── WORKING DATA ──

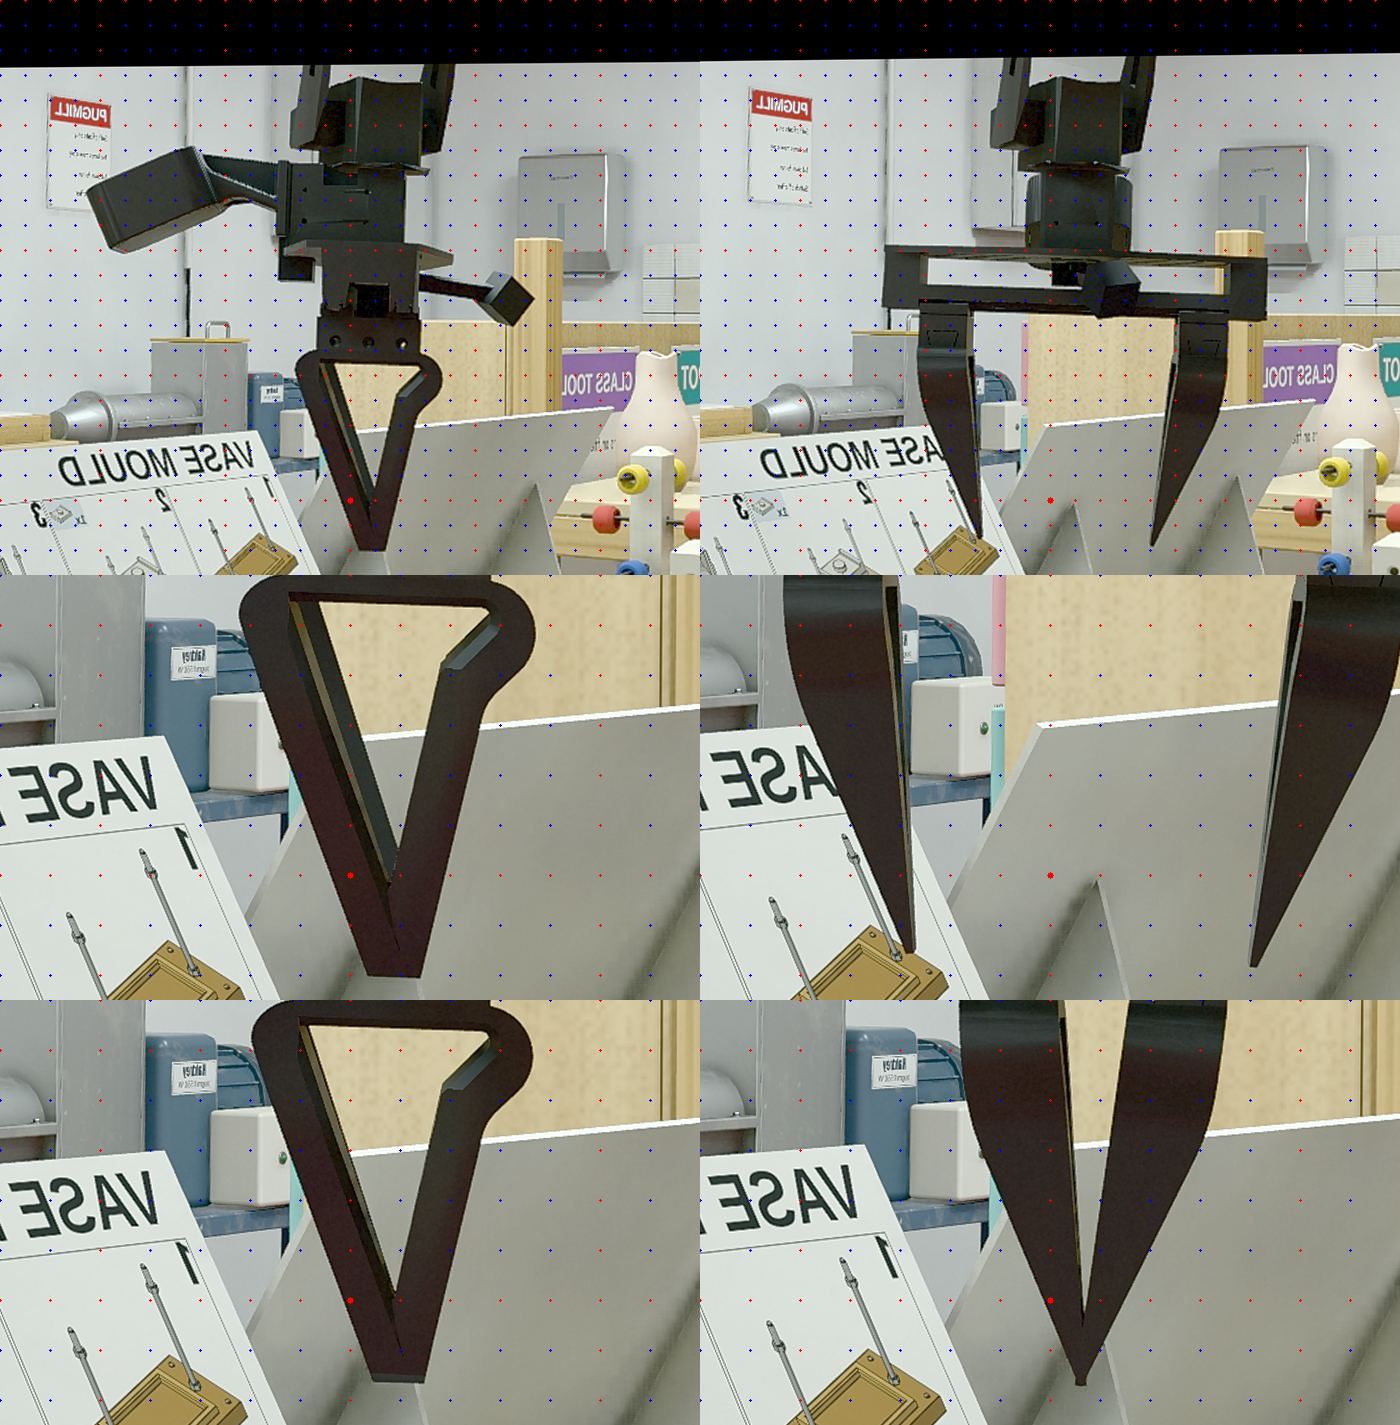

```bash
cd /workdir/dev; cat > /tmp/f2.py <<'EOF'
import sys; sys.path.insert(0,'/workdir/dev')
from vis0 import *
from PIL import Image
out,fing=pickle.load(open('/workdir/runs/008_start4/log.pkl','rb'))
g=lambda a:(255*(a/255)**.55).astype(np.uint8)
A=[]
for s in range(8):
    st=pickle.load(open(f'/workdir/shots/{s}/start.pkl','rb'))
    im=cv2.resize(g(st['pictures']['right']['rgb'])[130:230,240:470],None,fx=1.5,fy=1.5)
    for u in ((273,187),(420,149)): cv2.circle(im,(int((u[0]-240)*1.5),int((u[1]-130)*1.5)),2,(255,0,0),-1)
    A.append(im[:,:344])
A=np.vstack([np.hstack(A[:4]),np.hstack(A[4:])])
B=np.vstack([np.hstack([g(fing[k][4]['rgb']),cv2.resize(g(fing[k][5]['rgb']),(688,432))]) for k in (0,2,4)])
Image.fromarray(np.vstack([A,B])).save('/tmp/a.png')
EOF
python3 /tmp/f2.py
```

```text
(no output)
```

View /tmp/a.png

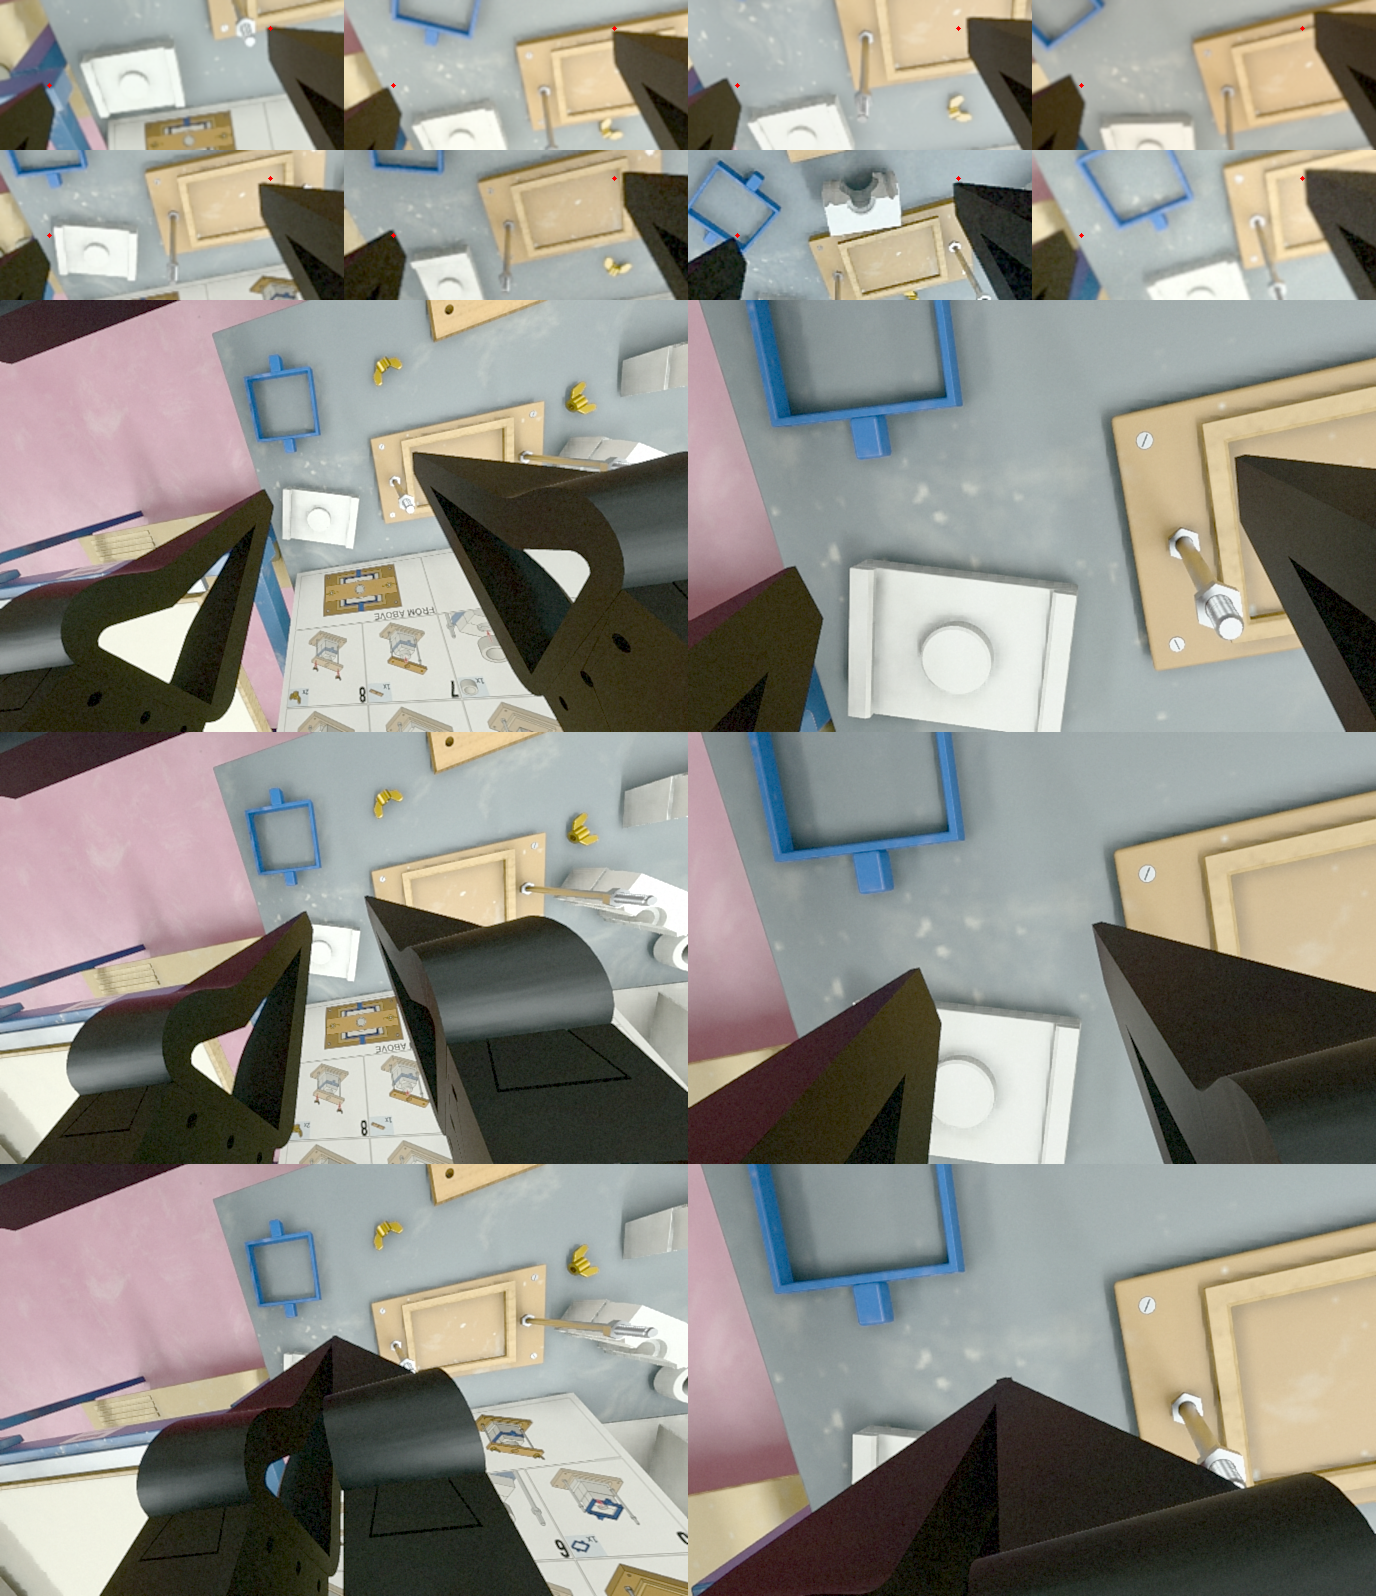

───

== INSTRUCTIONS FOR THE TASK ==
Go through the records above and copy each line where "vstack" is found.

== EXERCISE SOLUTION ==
A=np.vstack([np.hstack(A[:4]),np.hstack(A[4:])])
B=np.vstack([np.hstack([g(fing[k][4]['rgb']),cv2.resize(g(fing[k][5]['rgb']),(688,432))]) for k in (0,2,4)])
Image.fromarray(np.vstack([A,B])).save('/tmp/a.png')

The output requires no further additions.